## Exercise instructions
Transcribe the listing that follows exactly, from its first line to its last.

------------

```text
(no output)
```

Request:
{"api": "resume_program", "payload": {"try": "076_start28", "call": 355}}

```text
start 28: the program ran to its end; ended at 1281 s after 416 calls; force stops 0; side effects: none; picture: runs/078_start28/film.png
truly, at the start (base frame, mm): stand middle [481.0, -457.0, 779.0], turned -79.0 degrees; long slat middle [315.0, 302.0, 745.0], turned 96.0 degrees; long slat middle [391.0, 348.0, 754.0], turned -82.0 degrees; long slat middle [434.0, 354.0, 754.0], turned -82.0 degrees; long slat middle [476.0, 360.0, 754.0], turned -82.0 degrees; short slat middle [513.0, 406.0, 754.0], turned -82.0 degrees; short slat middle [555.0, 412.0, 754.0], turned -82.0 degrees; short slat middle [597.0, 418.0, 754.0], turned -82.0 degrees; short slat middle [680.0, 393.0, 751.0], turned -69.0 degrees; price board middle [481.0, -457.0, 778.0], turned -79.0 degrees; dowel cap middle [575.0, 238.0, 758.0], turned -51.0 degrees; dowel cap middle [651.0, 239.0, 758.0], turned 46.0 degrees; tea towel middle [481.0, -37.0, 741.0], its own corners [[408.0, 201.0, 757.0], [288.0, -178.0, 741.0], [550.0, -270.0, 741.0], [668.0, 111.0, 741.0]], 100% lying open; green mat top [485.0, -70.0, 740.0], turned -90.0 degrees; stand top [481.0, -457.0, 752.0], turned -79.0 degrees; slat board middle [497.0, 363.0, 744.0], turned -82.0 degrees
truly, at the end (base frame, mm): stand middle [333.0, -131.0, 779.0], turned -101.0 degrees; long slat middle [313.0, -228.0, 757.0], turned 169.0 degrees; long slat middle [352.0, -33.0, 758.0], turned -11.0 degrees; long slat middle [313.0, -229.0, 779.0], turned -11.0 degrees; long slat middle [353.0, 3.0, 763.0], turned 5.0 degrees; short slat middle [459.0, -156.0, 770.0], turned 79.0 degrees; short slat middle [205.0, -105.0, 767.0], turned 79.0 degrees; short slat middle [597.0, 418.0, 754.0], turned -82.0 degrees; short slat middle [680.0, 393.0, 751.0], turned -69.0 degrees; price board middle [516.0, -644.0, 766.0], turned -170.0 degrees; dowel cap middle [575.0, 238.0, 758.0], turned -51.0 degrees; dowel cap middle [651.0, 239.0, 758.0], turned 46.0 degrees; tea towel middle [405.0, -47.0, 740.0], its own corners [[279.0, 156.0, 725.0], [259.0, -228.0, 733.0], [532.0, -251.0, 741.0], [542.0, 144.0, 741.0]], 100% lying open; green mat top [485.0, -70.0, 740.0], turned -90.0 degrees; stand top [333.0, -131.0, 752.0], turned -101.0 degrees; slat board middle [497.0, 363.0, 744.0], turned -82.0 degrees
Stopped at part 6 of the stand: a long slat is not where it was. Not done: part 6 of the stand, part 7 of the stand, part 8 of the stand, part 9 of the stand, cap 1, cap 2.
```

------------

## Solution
```text
(no output)
```

Request:
{"api": "resume_program", "payload": {"try": "076_start28", "call": 355}}

```text
start 28: the program ran to its end; ended at 1281 s after 416 calls; force stops 0; side effects: none; picture: runs/078_start28/film.png
truly, at the start (base frame, mm): stand middle [481.0, -457.0, 779.0], turned -79.0 degrees; long slat middle [315.0, 302.0, 745.0], turned 96.0 degrees; long slat middle [391.0, 348.0, 754.0], turned -82.0 degrees; long slat middle [434.0, 354.0, 754.0], turned -82.0 degrees; long slat middle [476.0, 360.0, 754.0], turned -82.0 degrees; short slat middle [513.0, 406.0, 754.0], turned -82.0 degrees; short slat middle [555.0, 412.0, 754.0], turned -82.0 degrees; short slat middle [597.0, 418.0, 754.0], turned -82.0 degrees; short slat middle [680.0, 393.0, 751.0], turned -69.0 degrees; price board middle [481.0, -457.0, 778.0], turned -79.0 degrees; dowel cap middle [575.0, 238.0, 758.0], turned -51.0 degrees; dowel cap middle [651.0, 239.0, 758.0], turned 46.0 degrees; tea towel middle [481.0, -37.0, 741.0], its own corners [[408.0, 201.0, 757.0], [288.0, -178.0, 741.0], [550.0, -270.0, 741.0], [668.0, 111.0, 741.0]], 100% lying open; green mat top [485.0, -70.0, 740.0], turned -90.0 degrees; stand top [481.0, -457.0, 752.0], turned -79.0 degrees; slat board middle [497.0, 363.0, 744.0], turned -82.0 degrees
truly, at the end (base frame, mm): stand middle [333.0, -131.0, 779.0], turned -101.0 degrees; long slat middle [313.0, -228.0, 757.0], turned 169.0 degrees; long slat middle [352.0, -33.0, 758.0], turned -11.0 degrees; long slat middle [313.0, -229.0, 779.0], turned -11.0 degrees; long slat middle [353.0, 3.0, 763.0], turned 5.0 degrees; short slat middle [459.0, -156.0, 770.0], turned 79.0 degrees; short slat middle [205.0, -105.0, 767.0], turned 79.0 degrees; short slat middle [597.0, 418.0, 754.0], turned -82.0 degrees; short slat middle [680.0, 393.0, 751.0], turned -69.0 degrees; price board middle [516.0, -644.0, 766.0], turned -170.0 degrees; dowel cap middle [575.0, 238.0, 758.0], turned -51.0 degrees; dowel cap middle [651.0, 239.0, 758.0], turned 46.0 degrees; tea towel middle [405.0, -47.0, 740.0], its own corners [[279.0, 156.0, 725.0], [259.0, -228.0, 733.0], [532.0, -251.0, 741.0], [542.0, 144.0, 741.0]], 100% lying open; green mat top [485.0, -70.0, 740.0], turned -90.0 degrees; stand top [333.0, -131.0, 752.0], turned -101.0 degrees; slat board middle [497.0, 363.0, 744.0], turned -82.0 degrees
Stopped at part 6 of the stand: a long slat is not where it was. Not done: part 6 of the stand, part 7 of the stand, part 8 of the stand, part 9 of the stand, cap 1, cap 2.
```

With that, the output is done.